File spoon-archives/marxism-psych.archive/marxism-psych_1996/96-12-11.201, message 51


From: Graham Clarke <graham-AT-essex.ac.uk>
Date: Mon, 28 Oct 96 14:50:34 GMT
Subject: Re: M-PSY: Object Relations & self as text


Here is my fourpennyworth on the relationship between Lacan and 
object-relations theory.

There is a argument about a logocentric and phallocentric view of the self
(A. Wilden 'System and Structure') which I think divides Lacanian theory from
object relations theory. It is an argument that need to be developed. I am not
able to do more than indicate briefly what I take to be some important
differences between the Lacanian and object relations theorists. 

In my view the differences are most clearly focussed on early object relations.
For the object relations theorist 'good enough' early object relations prepares
the way for language acquisition and the development of a stable self and
failures of early object relations lead to problems with the development of
language and the self. Lacan's "just-so" story about the mirror stage needs to
be contrasted with the observationally based work on early object relations and
the role of reciprocity and intersubjectivity as important forms of mirroring
by significant others. So the accounts of early object relations are crucially
different. Lacan's theory is based for the most part in philosophical theory
while the object relations theorists is based in observational studies, child
analysis and clinical reconstructions. There is a degree of closure between 
developmental psychology and psychoanalysis regarding early object relations.
(Daniel Stern, Margaret Mahler)

Another difference is that for the early Freud the ego is an achievement, a 
totalisation of the component instincts that leads to a stable self at
or around the Oedipal stage. Lacan took over that aspect of Freud's early
thought that suggests that the ego is a construction, but recast it via
Hegelian and existentialist thought into his mirror stage story of the false
totalisation of the ego, the mis-recognition of ourselves. For many object
relations theorists there is a self present from and before birth, even if it
is called by different names like 'idiom'(Winnicott) or 'pristine ego'
(Fairbairn) or similar. This self is a centre from which activity can and does
flow rather than a fully self reflexive self which, as in Freud's account, only
really appears after a long experience of the social order. Fairbairn talks
about this pristine ego with reference to a biological, bodily self as a centre
of activity. Freud's structural theory, which Lacan rejects (Bowie), is a
forerunner to the object relations approach and contains a suggestion of the
presence (heritability) of a primitive ego. The early ego is reality oriented
for the object relations theorists whereas the ego is a mis-recognition for
Lacanians.

It does seem to be an interesting question as to why the autobiographical 
narrative self doesn't appear with any reliability for some time after the
competent use of language, including use of "I", has taken place.
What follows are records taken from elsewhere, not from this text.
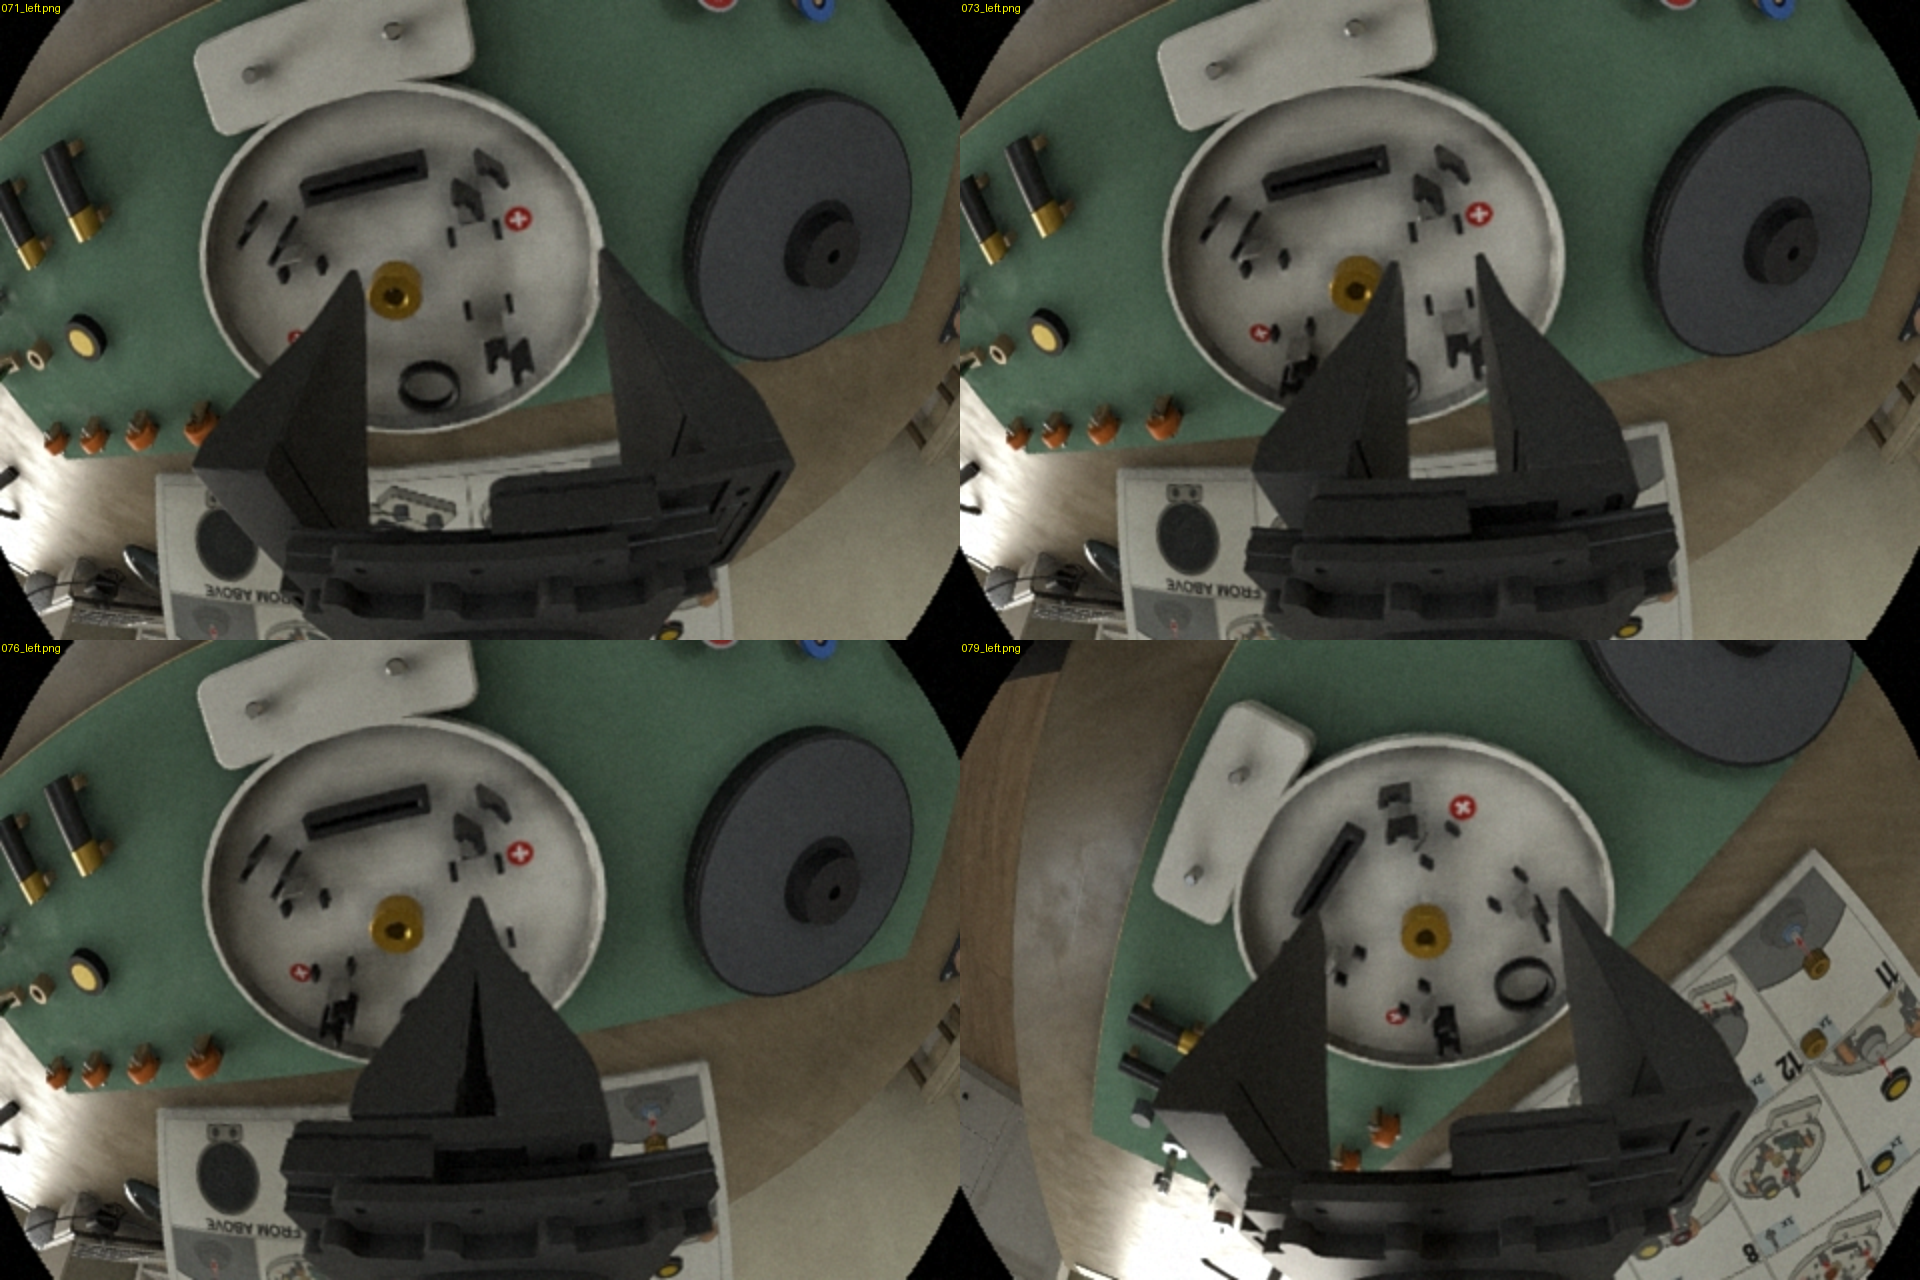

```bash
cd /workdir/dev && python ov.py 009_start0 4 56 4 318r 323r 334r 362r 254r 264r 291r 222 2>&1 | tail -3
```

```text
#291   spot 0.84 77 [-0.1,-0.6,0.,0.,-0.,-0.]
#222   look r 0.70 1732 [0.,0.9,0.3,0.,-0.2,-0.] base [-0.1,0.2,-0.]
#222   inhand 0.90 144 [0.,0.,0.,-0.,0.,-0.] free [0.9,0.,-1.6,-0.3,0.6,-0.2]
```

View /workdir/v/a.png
Fairbairn
suggests that the Oedipal situation is not as important for theory as it is for 
therapy and that it is essentially constructed by the child as they negotiate
their gendered identity within the family and society. This seems to me to
undervalue the importance of this significant development in object relations
although it does stress the social nature of the Oedipal situation and thus
allow room for the variety of different social constructions of this important
moment.

It seems to me to be a pity that there isn't more of a dialogue between these
two strands of psychoanalytic theory. Lacan's critiques of Klein, Fairbairn
and Balint in the Seminar are too often regarded as definitive.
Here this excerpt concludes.